Narron v. State

WHITE, J.,

concurs in result.

OVERSTREET, Judge, concurring in part and dissenting in part on Appellant’s Petition for Discretionary Review.

It is clear that appellant’s sole complaint is as to notice for a deadly weapon affirmative finding and not as to the propriety of a deadly weapon finding when the gravamen of the offense is possession of the same deadly weapon. The majority has decided this case on an issue not raised. I quote from appellant’s motion for rehearing before the Eleventh Court of Appeals under argument and authorities:

The Honorable Court is correct in its contention that a felony weapons charge may be the basis for a finding of use or possession of a deadly weapon after verdict is rendered. Once it is established that the State has elected to proceed with its proof in the matter, the Courts have generally relied on a broad interpretation of “use” and “exhibition.” (Citations omitted.)
However, this case rests not with the legal sufficiency of the evidence ..., rather this case, and [a]ppellant[’]s argument, rests on the procedural error which allowed the Court to find that [a]p-pellant used or exhibited a deadly weapon. (Emphasis in original.) Neither proper notice, nor a prima facie showing from the indictment in this case exists for a proper finding....

Even if it can be argued that appellant complains of notice and/or propriety of a deadly weapon affirmative finding when the gravamen of the offense is possession of the same deadly weapon, I believe appellant loses on either or both issues. Therefore I will address the propriety of the affirmative finding in a weapons case.

I.

DEADLY WEAPON FINDING NOTICE

It is very well-settled that a defendant is entitled to notice in some form that the State intends to pursue the entry of an affirmative finding of the use or exhibition of a deadly weapon. Grettenberg v. State, 790 S.W.2d 613, 614 (Tex.Cr.App.1990). The majority correctly holds that appellant had notice and I concur.

II.

APPLICABILITY OF DEADLY WEAPON FINDING

As for the requirement that the deadly weapon be “used or exhibited in the com*645mission of the offense,” we explained in detail the employment of the terms “use” and “exhibit” as such pertains to affirmative findings in Patterson v. State, 769 S.W.2d 938, 941 (Tex.Cr.App.1989). We also attempted therein to effectuate the intent of the Legislature. I must conclude now, as this Court did then, that the evolution of Article 42.12, § 3g, Y.A.C.C.P., sheds no light on what the Legislature intended either by “use ... of a deadly weapon” or whether such an affirmative deadly weapon finding was intended in offenses where the felony itself is possession of the prohibited weapon, as is the case herein.

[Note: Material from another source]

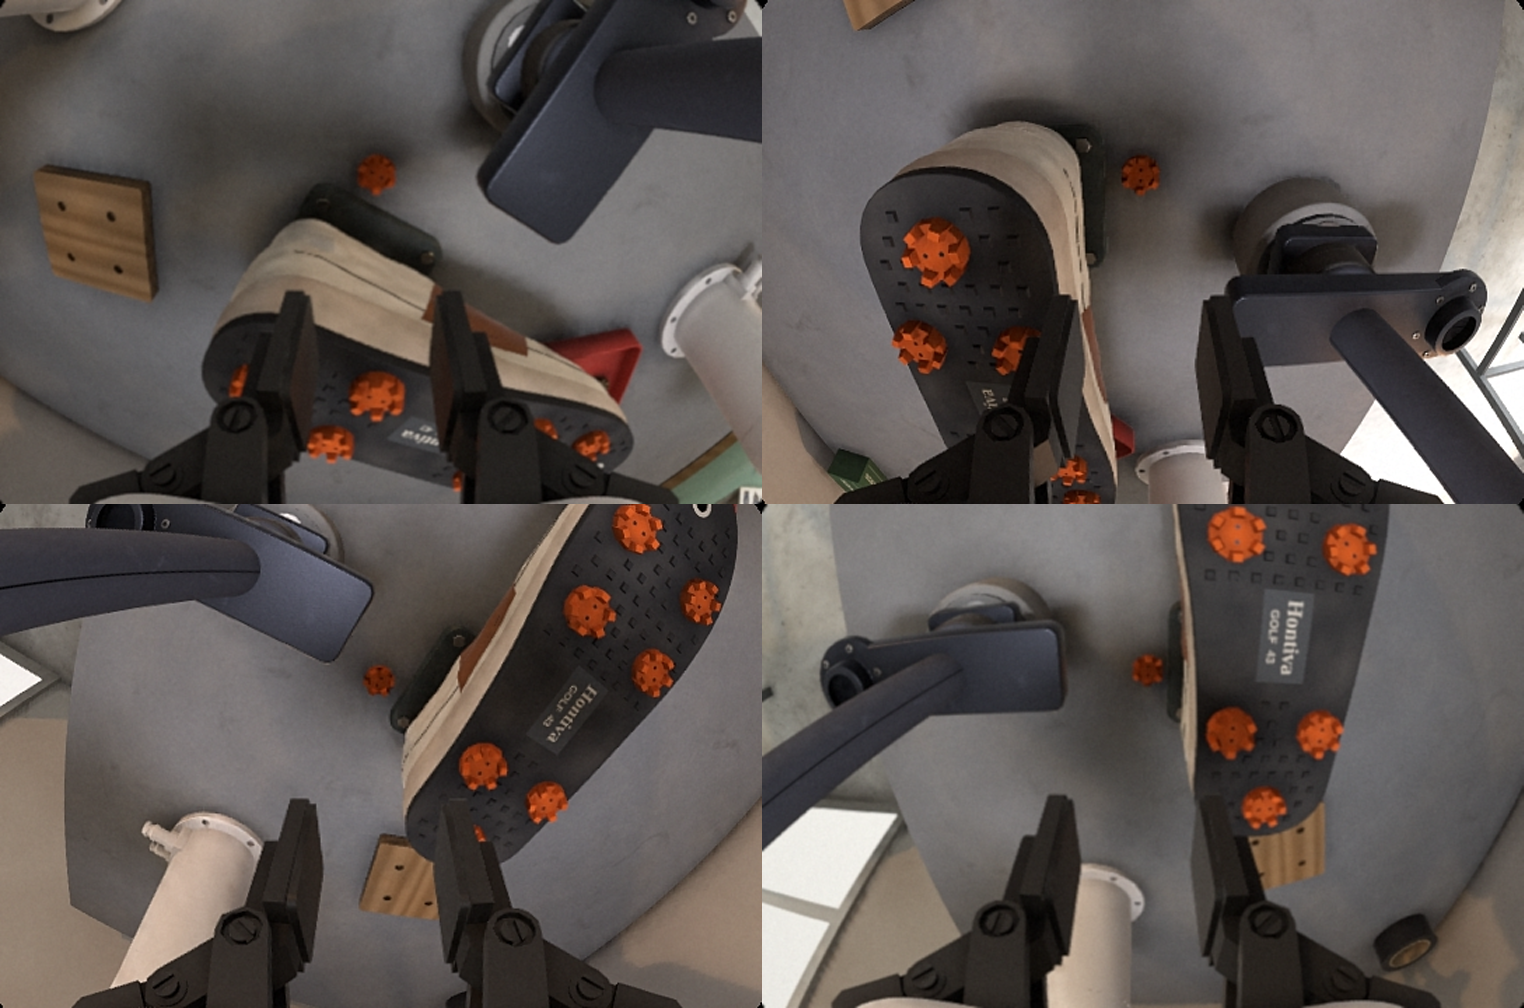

Id. at 940.

Based upon the definitions elucidated in Patterson above, “use” is more applicable to these facts. “Use,” in the deadly weapon affirmative finding context, includes any employment of the weapon, even its simple possession, if such possession facilitates the associated felony. Id. at 941. There, this Court basically accepted the following reasoning of the court of appeals, found in Patterson v. State, 723 S.W.2d 308, 314-315 (Tex.App. — Austin 1987):

Because art. 42.12 § 3g(a)(2) excludes no felony from its scope, it appears that the intended meaning of the statutory expression, “used ... during the commission of a felony offense,” must be sufficiently flexible to accommodate any felony offense falling within the purpose of the statute.
We believe that purpose to be the imposition of a greater detriment, in this instance the denial of probation and the delay of parole eligibility, in order to diminish the danger to human life that could be expected to arise in the circumstances that attend a felony offense when its commission is accompanied by a deadly weapon. [Emphasis in original.]

Id. at 941.

III.

CONCLUSION

Thus, although the possession itself is the felony offense, the logical extension of the above reasoning leads me to conclude that a deadly weapon finding, by its very nature, is also indicated by the mere possession of same. Therefore I concur in the majority’s determination that appellant was put on notice of the State’s intent to seek a deadly weapon affirmative finding. However, because there is no prohibition against entering such a deadly weapon finding for an offense in which the possession of the deadly weapon was the gravamen of the offense, I respectfully dissent to the majority’s holding to the contrary.